Most people don't understand that pain, chronic neck stiffness (which feels like my neck is going to explode with tension), and nerve damage—can cause a person to become depressed, irritable, have mood swings, fatigue, anxiety, and a feeling of utter hopelessness and of being overwhelmed. I went through all of that and lost my family. I lost my career. I lost my home and my pets. I lost the desire to live. I had both surgeries alone without a soul in the world by my side. I wanted to commit suicide, and would have if it weren't for my faith in God. I even bought 2 barbeques and charcoal to kill myself. I just couldn't do it. God has a reason for me to live. I need to be alone in my pain and suffering, because everything irritates me and I often have mood swings, and have to close my eyes and sit down somewhere. People don't understand, and how can they, since they've never had to truly suffer with multiple afflictions.

I go into a restaurant and sit down at a table. I look normal, but I feel burning from head to toe at times, sharp pain radiating down the entire right side of my body. Both of my arms feel puffed-up, but my right arm feels twice it's normal size. My right leg feels half-asleep all the time. I have agonizing toothache-like pain in the bony area of the back of my neck, with chronic neck tension. My neck pain radiates into my facial area and gums, making them feel sore. The neck pain by itself is absolutely debilitating, making me want to die and go to Heaven. I take 120 mg. of Oxycontin daily, and praise God for it, because without it I cry in pain and cannot survive. How in the world am I supposed to enjoy my meal, carry on a conversation, and live normally? I try, but my body is afflicted. I live alone because of all this, and it is lonely often. It is my burden, the cards I have been dealt in life, and I can only cope daily with God's help. The neck pain is so bad as I am typing, which is why I am typing, it helps me to preoccupy my mind. Why do you think this website is so big?
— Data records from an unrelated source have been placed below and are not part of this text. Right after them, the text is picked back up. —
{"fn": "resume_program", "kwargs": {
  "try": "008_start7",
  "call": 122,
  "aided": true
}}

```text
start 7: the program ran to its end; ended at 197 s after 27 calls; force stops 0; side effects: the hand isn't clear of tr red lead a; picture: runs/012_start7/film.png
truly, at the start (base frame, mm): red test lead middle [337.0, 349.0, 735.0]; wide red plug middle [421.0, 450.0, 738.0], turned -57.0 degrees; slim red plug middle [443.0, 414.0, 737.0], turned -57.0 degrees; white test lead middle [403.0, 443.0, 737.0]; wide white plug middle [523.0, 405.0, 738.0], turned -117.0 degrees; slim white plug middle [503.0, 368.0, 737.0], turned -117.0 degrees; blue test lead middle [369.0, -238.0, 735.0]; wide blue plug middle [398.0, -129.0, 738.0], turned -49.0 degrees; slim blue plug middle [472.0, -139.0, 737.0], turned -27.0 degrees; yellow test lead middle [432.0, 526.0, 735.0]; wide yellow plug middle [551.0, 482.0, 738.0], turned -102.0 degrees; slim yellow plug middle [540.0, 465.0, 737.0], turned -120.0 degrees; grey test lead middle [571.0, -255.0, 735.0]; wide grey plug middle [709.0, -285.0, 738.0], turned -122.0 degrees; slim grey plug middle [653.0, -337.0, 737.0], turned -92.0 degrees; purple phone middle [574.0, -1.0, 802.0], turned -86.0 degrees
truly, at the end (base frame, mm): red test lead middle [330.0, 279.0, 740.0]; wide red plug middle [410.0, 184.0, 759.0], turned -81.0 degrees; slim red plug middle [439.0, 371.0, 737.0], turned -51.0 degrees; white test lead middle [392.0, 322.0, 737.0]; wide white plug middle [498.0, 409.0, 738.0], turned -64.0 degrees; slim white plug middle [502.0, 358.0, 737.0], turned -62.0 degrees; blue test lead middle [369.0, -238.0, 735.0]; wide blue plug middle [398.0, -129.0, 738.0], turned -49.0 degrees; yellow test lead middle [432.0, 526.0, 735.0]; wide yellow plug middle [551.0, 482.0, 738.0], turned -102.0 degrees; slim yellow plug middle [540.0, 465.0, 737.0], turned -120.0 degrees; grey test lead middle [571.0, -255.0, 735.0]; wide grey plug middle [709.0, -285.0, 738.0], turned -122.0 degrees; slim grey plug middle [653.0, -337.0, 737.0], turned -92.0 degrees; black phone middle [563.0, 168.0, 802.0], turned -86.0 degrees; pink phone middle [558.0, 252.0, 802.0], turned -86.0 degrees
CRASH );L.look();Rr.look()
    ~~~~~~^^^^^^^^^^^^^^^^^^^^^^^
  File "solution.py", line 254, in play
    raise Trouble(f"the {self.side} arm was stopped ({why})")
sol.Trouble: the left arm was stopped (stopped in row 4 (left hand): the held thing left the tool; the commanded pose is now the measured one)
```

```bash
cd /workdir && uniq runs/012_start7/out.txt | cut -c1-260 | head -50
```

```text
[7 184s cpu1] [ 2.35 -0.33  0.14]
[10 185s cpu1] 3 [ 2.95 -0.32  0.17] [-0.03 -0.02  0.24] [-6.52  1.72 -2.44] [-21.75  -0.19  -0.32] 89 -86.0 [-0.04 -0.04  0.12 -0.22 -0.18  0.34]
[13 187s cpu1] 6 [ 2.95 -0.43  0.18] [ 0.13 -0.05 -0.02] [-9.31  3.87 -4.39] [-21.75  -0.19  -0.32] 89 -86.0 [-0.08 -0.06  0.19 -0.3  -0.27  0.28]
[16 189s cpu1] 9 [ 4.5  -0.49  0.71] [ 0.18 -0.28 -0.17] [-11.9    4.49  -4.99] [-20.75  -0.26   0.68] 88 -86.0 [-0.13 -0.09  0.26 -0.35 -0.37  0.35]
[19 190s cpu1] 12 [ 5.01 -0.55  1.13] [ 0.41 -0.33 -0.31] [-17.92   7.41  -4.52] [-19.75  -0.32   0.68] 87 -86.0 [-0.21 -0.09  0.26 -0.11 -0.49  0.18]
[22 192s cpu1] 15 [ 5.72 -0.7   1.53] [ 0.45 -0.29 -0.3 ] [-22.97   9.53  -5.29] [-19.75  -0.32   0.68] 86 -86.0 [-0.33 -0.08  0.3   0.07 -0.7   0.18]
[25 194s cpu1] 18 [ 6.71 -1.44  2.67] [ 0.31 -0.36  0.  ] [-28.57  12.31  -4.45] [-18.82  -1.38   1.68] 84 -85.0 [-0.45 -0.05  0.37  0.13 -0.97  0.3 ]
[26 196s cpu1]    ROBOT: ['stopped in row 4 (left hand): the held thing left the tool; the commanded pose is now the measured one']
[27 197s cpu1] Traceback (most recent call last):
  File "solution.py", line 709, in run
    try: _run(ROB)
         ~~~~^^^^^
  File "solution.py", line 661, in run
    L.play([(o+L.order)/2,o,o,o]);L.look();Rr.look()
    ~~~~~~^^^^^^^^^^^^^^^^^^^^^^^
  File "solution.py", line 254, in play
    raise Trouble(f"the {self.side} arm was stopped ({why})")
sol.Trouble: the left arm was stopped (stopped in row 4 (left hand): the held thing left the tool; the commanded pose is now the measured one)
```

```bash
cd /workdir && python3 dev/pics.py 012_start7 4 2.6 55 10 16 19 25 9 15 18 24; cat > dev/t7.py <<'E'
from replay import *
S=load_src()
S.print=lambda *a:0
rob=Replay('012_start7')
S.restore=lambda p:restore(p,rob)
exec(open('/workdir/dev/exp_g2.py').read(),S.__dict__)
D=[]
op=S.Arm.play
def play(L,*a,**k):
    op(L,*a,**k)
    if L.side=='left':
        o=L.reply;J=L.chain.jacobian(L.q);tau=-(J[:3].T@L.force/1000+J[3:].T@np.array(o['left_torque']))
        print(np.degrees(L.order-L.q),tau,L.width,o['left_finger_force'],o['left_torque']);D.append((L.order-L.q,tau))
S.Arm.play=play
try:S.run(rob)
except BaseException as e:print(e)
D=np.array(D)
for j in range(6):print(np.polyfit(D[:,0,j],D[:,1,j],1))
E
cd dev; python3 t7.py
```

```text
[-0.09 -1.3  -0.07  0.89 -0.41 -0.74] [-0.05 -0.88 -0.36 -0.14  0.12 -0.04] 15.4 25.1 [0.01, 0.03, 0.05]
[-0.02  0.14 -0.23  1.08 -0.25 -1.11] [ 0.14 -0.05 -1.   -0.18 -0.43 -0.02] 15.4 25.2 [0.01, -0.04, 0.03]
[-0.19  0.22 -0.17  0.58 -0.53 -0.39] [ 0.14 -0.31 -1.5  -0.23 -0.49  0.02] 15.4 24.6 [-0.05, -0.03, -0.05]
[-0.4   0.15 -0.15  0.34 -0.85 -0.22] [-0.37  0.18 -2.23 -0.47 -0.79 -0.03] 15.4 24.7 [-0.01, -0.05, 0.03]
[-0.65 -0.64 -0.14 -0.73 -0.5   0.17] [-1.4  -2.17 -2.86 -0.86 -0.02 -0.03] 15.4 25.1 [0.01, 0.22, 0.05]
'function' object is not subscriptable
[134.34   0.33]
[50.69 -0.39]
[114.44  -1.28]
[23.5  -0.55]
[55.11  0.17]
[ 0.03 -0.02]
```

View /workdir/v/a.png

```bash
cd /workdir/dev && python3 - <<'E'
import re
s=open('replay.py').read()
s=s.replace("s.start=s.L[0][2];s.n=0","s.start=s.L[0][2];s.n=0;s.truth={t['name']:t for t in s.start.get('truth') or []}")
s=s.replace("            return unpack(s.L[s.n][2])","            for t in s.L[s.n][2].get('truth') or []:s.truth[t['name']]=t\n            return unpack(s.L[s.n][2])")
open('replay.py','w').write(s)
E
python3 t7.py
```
If you are suffering from neuropathy, stenosis, and radiculopathy like I have been since 2004, my heart goes out to you. I do understand. I have no steady social life because of my bodily afflictions. At times my condition is bearable, and at other times unbearable. God is good and I know that suffering is a part of this earthly life, but Jesus said to be of good cheer because He has overcome the world (John 16:33). I don't hope to have eternal life; but rather, I have the hope of eternal l life (Titus 1:2). You'll think this is crazy, but when I get depressed, I watch or listen to something about the New World Order. It reminds me that time is running out for the world, the Lord's return must be near, and I feel cheered up in knowing the Christ is coming soon. I like to hear Alex Jones at PrisonPlanet.tv daily, of which I am a member. I love when Alex goes into his rants, saying exactly what I would say if I had the chance. Alex does what he does better than anybody, that is, unlocking minds with the truth, fighting against tyranny and corruption, and defending liberty and freedom.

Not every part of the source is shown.